Julián Pardinas Sanz
Ha llegado el momento
¡ES UN ANUNCIO!
En el pupitre encontré una nota. “Le gustas a Miriam”.
A esas alturas de la vida ya era demasiado mayor como para haber perdido mi camino, y reconocer una letra demasiado infantil en el papel delató la probabilidad de que algo extraño estaba pasando.
En séptimo curso las cosas no suceden así.
Con espontaneidad ingenua de sensatez ausente.
Si aquello era verdad no tenía ni la más remota idea de cómo actuar. Si aquello era mentira no tenía ni la más remota idea de qué hacer. De si debía hacer algo.
Decidí, en mi razonamiento de ignorante principiante en el amorío, descartar ningún tipo de acción que supusiese alterar la rutina insoportable de las clases.
A veces miraba a Miriam, que se sentaba tres pupitres tras de mí. Y nada. Su manera casi religiosa de comportarse no parecía estar perturbada en ningún momento. Si yo le gustaba a Miriam había algo indescifrable en su método.
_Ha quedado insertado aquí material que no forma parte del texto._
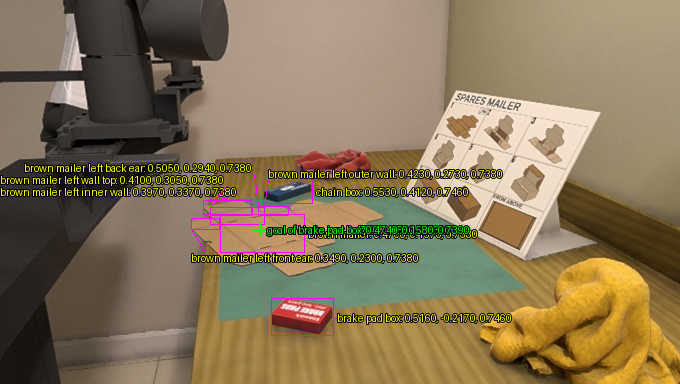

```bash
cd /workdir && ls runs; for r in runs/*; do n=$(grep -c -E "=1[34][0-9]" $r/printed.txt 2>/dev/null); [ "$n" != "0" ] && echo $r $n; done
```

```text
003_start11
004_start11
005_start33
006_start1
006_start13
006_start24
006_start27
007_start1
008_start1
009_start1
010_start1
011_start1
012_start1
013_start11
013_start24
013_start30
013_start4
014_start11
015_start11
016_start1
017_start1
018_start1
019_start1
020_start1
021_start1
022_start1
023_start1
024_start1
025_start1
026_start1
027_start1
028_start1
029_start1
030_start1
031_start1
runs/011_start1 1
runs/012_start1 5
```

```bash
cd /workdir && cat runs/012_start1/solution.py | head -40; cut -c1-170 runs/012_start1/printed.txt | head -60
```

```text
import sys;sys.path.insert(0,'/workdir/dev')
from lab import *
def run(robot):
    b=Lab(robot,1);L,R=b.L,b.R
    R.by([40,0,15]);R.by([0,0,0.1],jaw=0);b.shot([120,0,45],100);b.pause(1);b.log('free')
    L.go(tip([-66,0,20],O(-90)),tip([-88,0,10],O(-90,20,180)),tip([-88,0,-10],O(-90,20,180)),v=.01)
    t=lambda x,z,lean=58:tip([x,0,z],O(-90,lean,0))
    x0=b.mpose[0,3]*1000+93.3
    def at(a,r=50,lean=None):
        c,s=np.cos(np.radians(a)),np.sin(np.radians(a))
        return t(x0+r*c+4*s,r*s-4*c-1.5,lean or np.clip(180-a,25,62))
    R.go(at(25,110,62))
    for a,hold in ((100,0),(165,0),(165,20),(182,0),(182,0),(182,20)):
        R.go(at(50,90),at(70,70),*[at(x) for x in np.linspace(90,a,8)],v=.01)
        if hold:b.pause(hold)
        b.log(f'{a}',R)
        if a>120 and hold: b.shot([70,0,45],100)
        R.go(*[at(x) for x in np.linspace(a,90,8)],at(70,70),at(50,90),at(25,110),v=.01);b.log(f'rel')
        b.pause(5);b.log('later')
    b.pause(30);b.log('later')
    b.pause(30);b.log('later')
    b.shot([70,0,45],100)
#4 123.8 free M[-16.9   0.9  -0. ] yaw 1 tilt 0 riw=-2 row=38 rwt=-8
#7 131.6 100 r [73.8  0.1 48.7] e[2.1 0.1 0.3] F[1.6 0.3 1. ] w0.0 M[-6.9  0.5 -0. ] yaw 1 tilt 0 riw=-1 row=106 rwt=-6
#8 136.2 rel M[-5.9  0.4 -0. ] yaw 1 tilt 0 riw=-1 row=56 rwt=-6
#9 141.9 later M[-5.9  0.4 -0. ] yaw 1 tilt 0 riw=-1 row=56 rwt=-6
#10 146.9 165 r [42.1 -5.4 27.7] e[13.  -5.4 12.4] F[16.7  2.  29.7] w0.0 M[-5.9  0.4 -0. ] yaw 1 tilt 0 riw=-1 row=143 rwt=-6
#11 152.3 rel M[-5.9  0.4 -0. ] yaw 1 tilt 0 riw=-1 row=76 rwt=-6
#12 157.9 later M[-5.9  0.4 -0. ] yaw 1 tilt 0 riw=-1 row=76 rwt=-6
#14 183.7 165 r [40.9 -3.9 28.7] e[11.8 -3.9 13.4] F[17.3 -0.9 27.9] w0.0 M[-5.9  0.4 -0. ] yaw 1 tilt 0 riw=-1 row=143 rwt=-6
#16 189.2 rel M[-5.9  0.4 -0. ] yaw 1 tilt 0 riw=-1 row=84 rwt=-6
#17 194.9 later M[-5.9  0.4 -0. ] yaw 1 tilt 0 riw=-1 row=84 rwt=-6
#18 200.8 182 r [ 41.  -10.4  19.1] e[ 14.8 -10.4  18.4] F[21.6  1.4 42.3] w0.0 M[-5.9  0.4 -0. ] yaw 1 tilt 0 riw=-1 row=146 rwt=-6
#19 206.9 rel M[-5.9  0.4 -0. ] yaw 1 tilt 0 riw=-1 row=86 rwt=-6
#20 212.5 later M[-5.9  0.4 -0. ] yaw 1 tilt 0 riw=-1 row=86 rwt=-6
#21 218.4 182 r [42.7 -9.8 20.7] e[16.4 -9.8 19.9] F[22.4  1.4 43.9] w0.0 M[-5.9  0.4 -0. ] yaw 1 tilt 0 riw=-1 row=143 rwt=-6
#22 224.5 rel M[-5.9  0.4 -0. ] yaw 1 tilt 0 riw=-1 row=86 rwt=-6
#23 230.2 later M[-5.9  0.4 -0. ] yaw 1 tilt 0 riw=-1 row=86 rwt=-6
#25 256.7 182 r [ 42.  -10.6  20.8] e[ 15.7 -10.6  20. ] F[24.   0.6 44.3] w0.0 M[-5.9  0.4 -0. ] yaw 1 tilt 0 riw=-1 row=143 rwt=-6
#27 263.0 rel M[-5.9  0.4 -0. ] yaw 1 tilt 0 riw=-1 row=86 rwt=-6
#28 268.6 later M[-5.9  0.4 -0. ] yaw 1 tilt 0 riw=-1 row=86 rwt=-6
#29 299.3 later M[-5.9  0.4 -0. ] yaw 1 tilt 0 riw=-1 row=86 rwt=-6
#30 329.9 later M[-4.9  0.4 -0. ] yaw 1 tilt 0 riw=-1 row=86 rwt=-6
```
Apenas nos rozábamos si nos tocaba en el mismo equipo de voleibol y no coincidíamos en ninguna de las extraescolares. Me acomodé en su manera de mirar al suelo al caminar.
Igual que tú te acomodaste en mí.
A los pocos días otra nota anónima en el pupitre. “Le gustas a Miriam”.
Y Miriam al fondo, en la tercera mesa a mi espalda. Impasible. Ajena, supongo. Siendo ella.
La mañana siguiente entramos al colegio agarrados de la mano y nos sentamos uno al lado del otro en la primera clase de historia
Fue al volver de un recreo que encontré una nueva nota. “Tenemos que hablar. A la salida te espero en la puerta de los baños. Contesta. Soy Miriam” y dos casillas cuadradas. En una SÍ en la otra NO. Pensé en dejarlo así, hay situaciones donde no decidir también es una decisión. Marqué el SÍ y esperé a que se fueran todos para acudir a la cita. Por el camino pensé en lo torpe del encuentro teniendo en cuenta que yo nunca había besado a nadie. Bueno, a mi bisabuela que siempre me rascaba con el bigote. Y el miedo me siguió durante todo el camino. Miriam estaba allí, de pie con la falda azul marino y la chaqueta de punto blanco a juego con los pantis. “Este es el momento en que me voy a hacer mayor, y no sé si quiero”, pensé.
Me miró y no dijo nada, movió la cabeza de lado en una invitación a entrar en el baño de los chicos. El tembleque de mis piernas la siguió.
Abrió uno de los baños individuales, entramos y me cogió de los hombros y me giró por completo hasta ponerme de frente a la puerta cerrada. Allí, escrita con caligrafía irregular pude leer una lista: los más feos del colegio. Y como ganadores absolutos de cada categoría mi nombre y el suyo como una victoria absurda.
Miriam me dio una nota que ponía “Le gustas a Isaac” y dijo “A mí también”.
Un juego macabro.
La mañana siguiente entramos al colegio agarrados de la mano y nos sentamos uno al lado del otro en la primera clase de historia.
Al poco alguien borró la lista y dejamos de ser para siempre los más feos del colegio.